And i can already hear the director of the FBI and other similarly unsavoury characters (and their counterkicks worldwide) screaming for a law making it mandatory that everybody uses the same finger for TouchID.

The actual court ruling wasn't released until yesterday. The WaPo has analysis and a link to the ruling.

tl:dr summary:

- Contrary to initial speculation, the court did not rule on whether or not a suspect could be compelled to enter or reveal their passcode. They came to the fingerprint decision without deciding on passcode compulsion.

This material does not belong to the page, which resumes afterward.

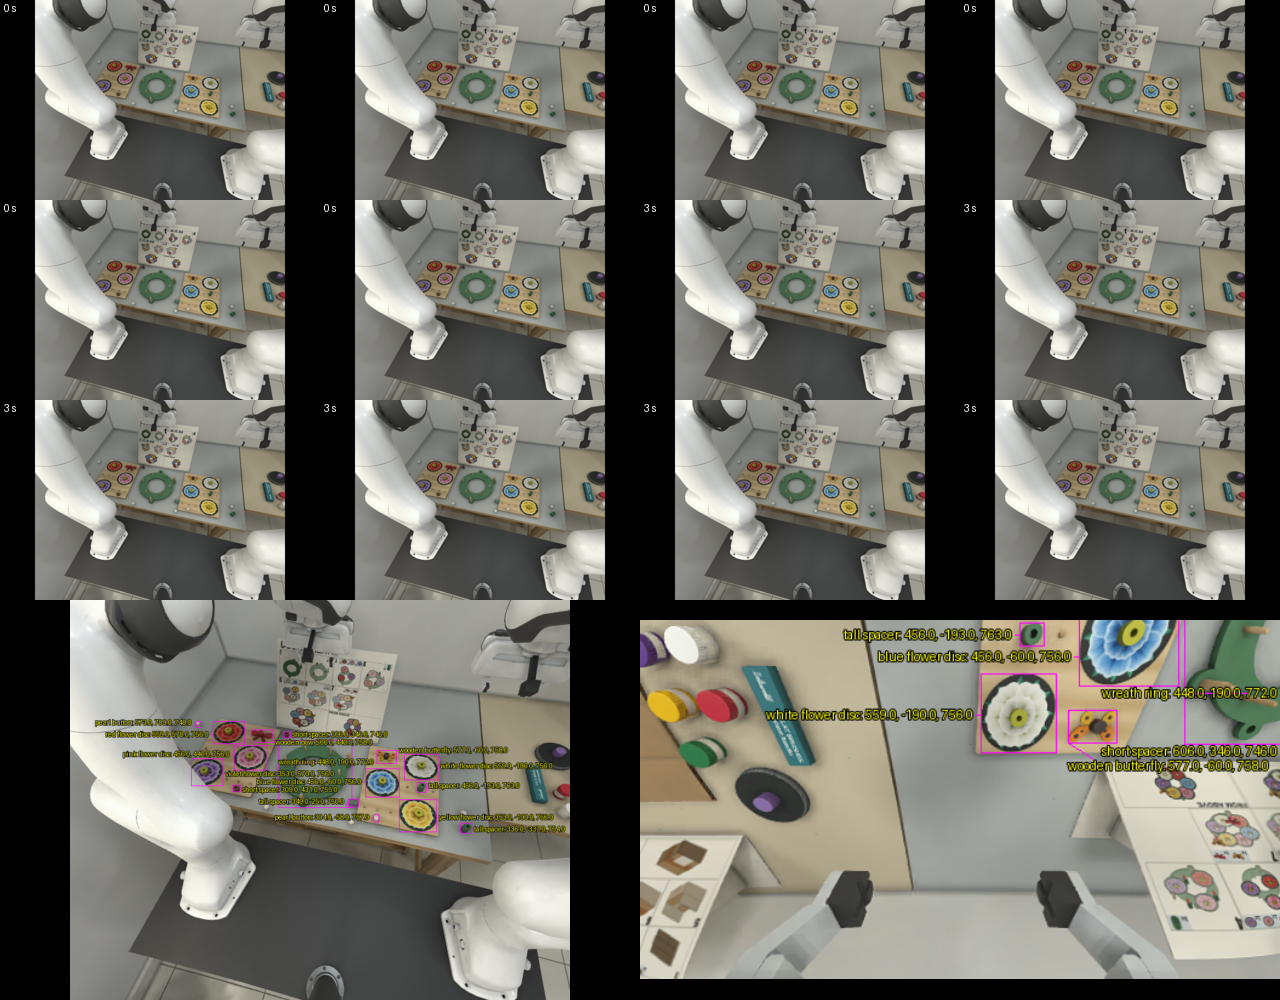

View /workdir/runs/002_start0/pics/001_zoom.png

- The court made an interesting aside on the difference between compelling a suspect to reveal their password, and compelling a suspect to enter their password, seeming to side with the idea that compelling a suspect to enter their password was less offensive to the 5th amendment than compelling a suspect to reveal their password. But again, they made no ruling on any part of the passcode aspect.

- The decision is that of an ordinary state trial court, not an appellate court, let alone a federal appellate court. So the decision is nowhere near final even in Virginia, let alone nationwide.

"Average human being has 10 fingers; TouchID requires a password after five (5) failed attempts. Go wild! “Sorry officer, must have eaten something wrong”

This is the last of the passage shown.